Vascular permeability factor (VPF)/vascular endothelial growth factor (VEGF) is a approximately 43-kDa secreted protein that has been shown in bioassays to induce endothelial proliferation, angiogenesis, and capillary hyperpermeability. VPF has been suggested to play an important role in the physiology of normal vasculature. To further elucidate the natural functions of VPF in vivo, the expression of VPF in normal tissues was examined using Northern blot analysis and in situ hybridization histochemistry. VPF mRNA is expressed in the brain, kidney, liver, lung, and spleen of the healthy adult rat. On Northern blots, the relative abundance of VPF mRNA observed in these tissues was highest in the lung and lowest in the spleen.

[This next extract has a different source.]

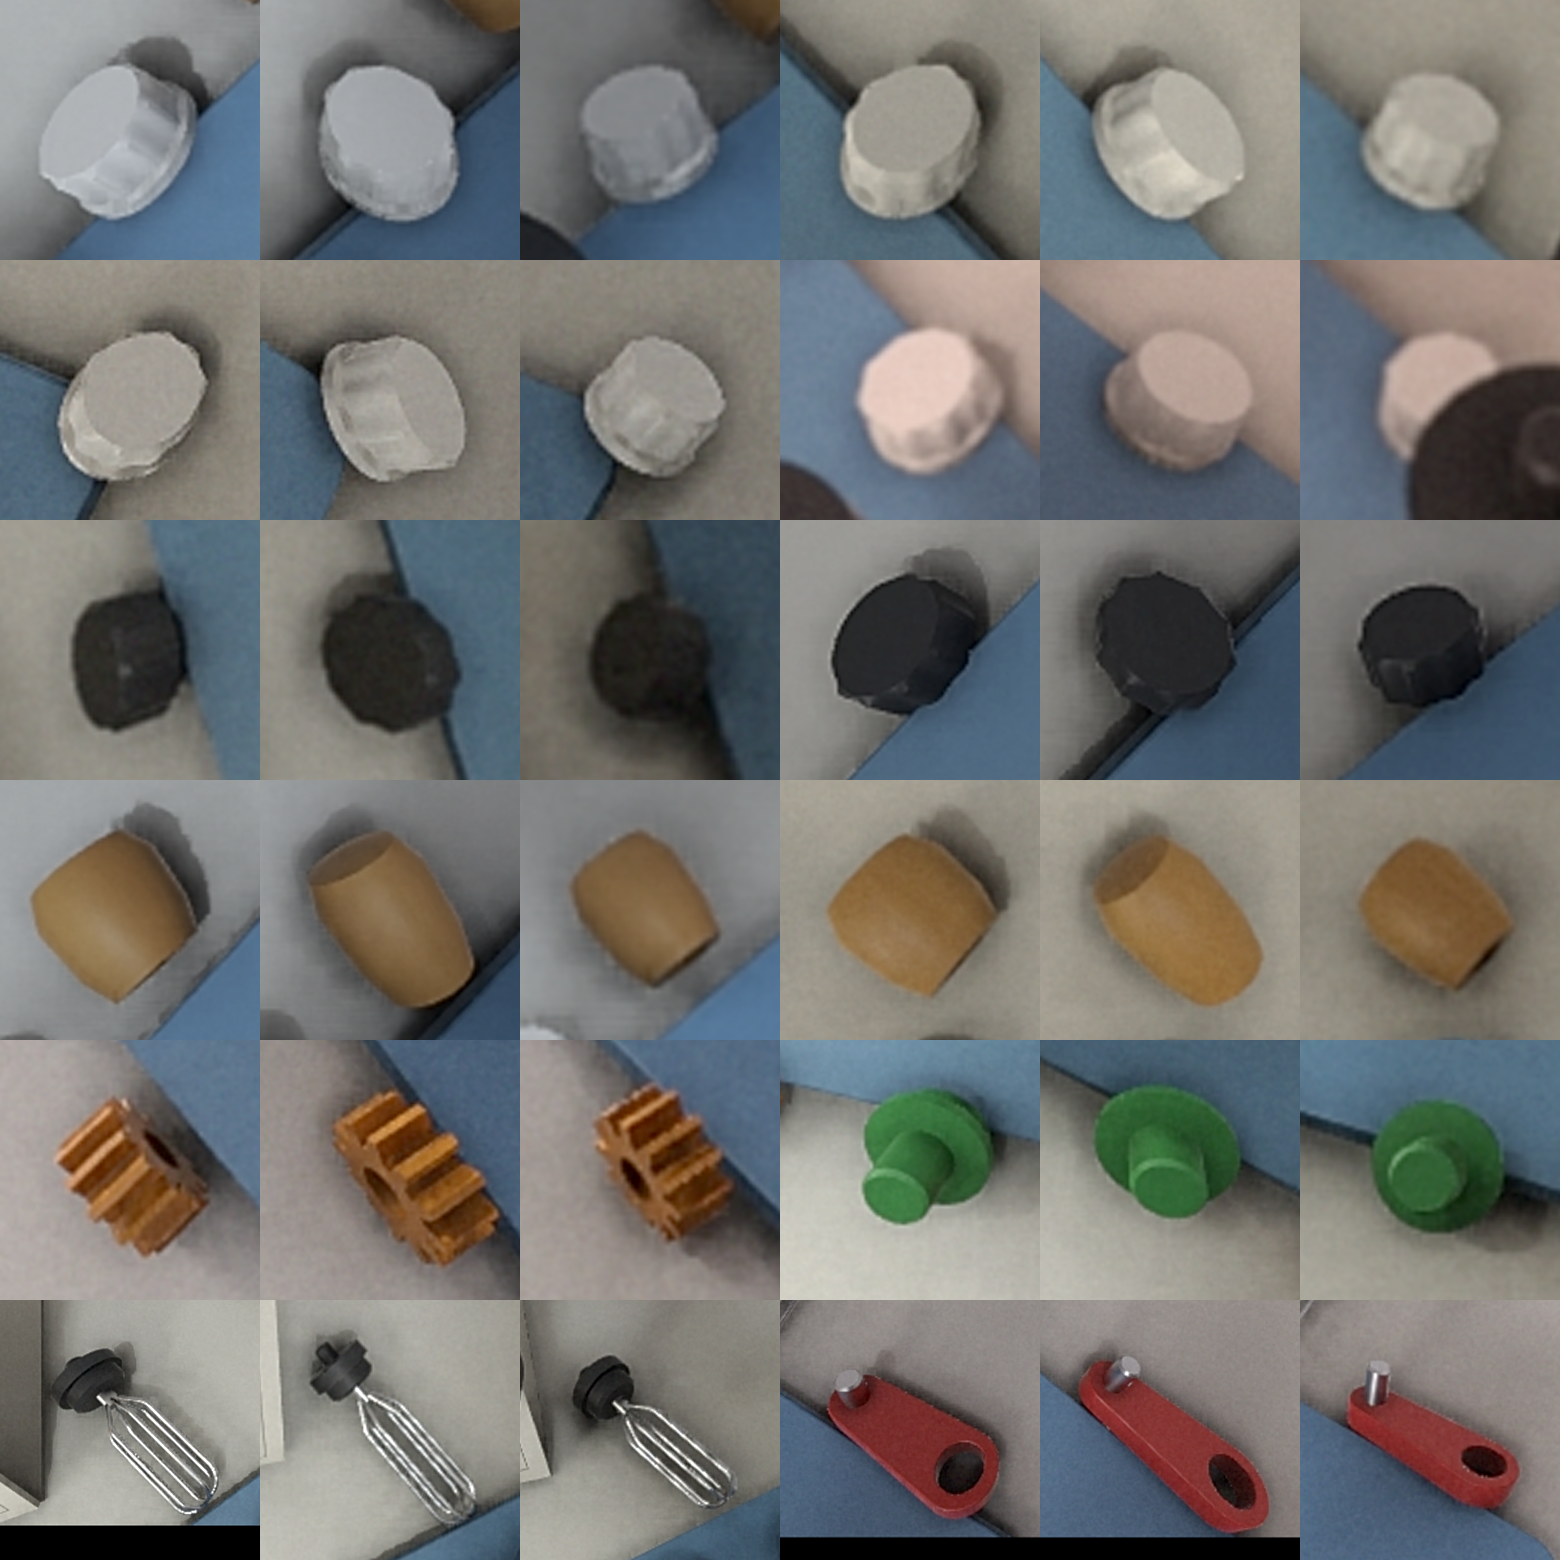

As determined by in situ hybridization, the patterns of VPF expression are organ specific. Hybridization of an antisense VPF probe was concentrated in the cerebellar granule cell layer of the brain and in the glomeruli and tubules of the kidney. In the liver and lung, intense hybridization was observed homogeneously throughout both tissues, demonstrating that VPF mRNA is present in virtually every hepatocyte and pulmonary alveolar cell. Hybridization to the spleen was weaker and more diffuse. The widespread expression and organ-specific distribution of VPF mRNA in normal rat tissues supports the suggestion of an extensive role for this factor in the physiology of normal vasculature.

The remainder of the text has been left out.